2018-01-08 Thread Sam McLeod
Hi Yaniv,

Thanks for your detailed reply, it's very much appreciated.

> On 5 Jan 2018, at 8:34 pm, Yaniv Kaul  wrote:
> 
> Indeed, greenfield deployment has its advantages.
> 
> The down side to that is juggling iSCSI LUNs, I'll have to migrate VMs on 
> XenServer off one LUN at a time, remove that LUN from XenServer and add it to 
> oVirt as new storage, and continue - but if it's what has to be done, we'll 
> do it.
> 
> The migration of VMs has three parts:
> - VM configuration data (from name to number of CPUs, memory, etc.)

That's not too much of an issue for us, we have a pretty standard set of 
configuration for performance / sizing.

> - Data - the disks themselves.

This is the big one, for most hosts at least the data is on a dedicated logical 
volume, for example if it's postgresql, it would be LUKS on top of a logical 
volume for /var/lib/pgsql etc

> - Adjusting VM internal data (paths, boot kernel, grub?, etc.)

Everything is currently PVHVM which uses standard grub2, you could literally dd 
any one of our VMs to a physical disk and boot it in any x86/64 machine.

> The first item could be automated.
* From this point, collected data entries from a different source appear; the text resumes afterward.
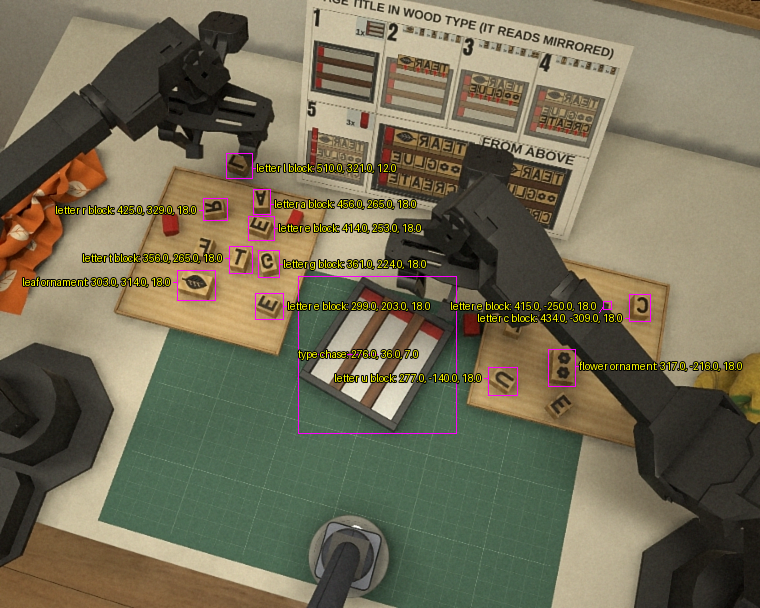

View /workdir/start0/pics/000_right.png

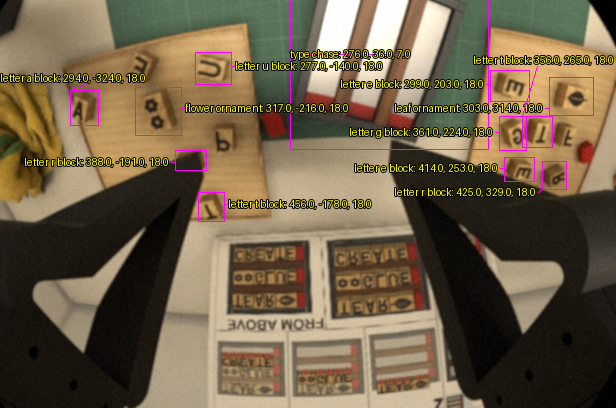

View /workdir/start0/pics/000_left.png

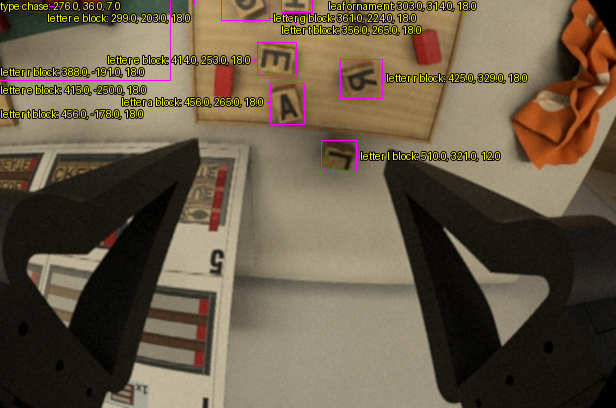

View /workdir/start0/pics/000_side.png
Unfortunately, it was a bit of a challenge 
> to find a common automation platform. For example, we have great Ansible 
> support, which I could not find for XenServer (but[1], which may be a bit 
> limited). Perhaps if there aren't too many VMs, this could be done manually. 
> If you use Foreman, btw, then it could probably be used for both to provision?
> The 2nd - data movement could be done in at least two-three ways:
> 1. Copy using 'dd' from LUN/LV/raw/? to a raw volume in oVirt.
> 2. (My preferred option), copy using 'dd' from LUN/LV/raw and upload using 
> the oVirt upload API (example in Python[2]). I think that's an easy to 
> implement option and provides the flexibility to copy from pretty much any 
> source to oVirt.

A key thing here would be how quickly the oVirt API can ingest the data, our 
storage LUNs are 100% SSD each LUN can easily provide at least 1000MB/s and 
around 2M 4k write IOP/s and 2-4M 4k read IOP/s so we always find hypervisors 
disk virtualisation mechanisms to be the bottleneck - but adding an API to the 
mix, especially one that is single threaded (if that does the data stream 
processing) could be a big performance problem.

> 3. There are ways to convert XVA to qcow2 - I saw some references on the 
> Internet, never tried any.

This is something I was thinking of potentially doing, I can actually export 
each VM as an OVF/OVA package - since that's very standard I'm assuming oVirt 
can likely import them and convert to qcow2 or raw/LVM?

> 
> As for the last item, I'm really not sure what changes are needed, if at all. 
> I don't know the disk convention, for example (/dev/sd* for SCSI disk -> 
> virtio-scsi, but are there are other device types?)

Xen's virtual disks are all /dev/xvd[a-z]
Thankfully, we partition everything as LVM and partitions (other than boot I 
think) are mounted as such.

> 
> I'd be happy to help with any adjustment needed for the Python script below.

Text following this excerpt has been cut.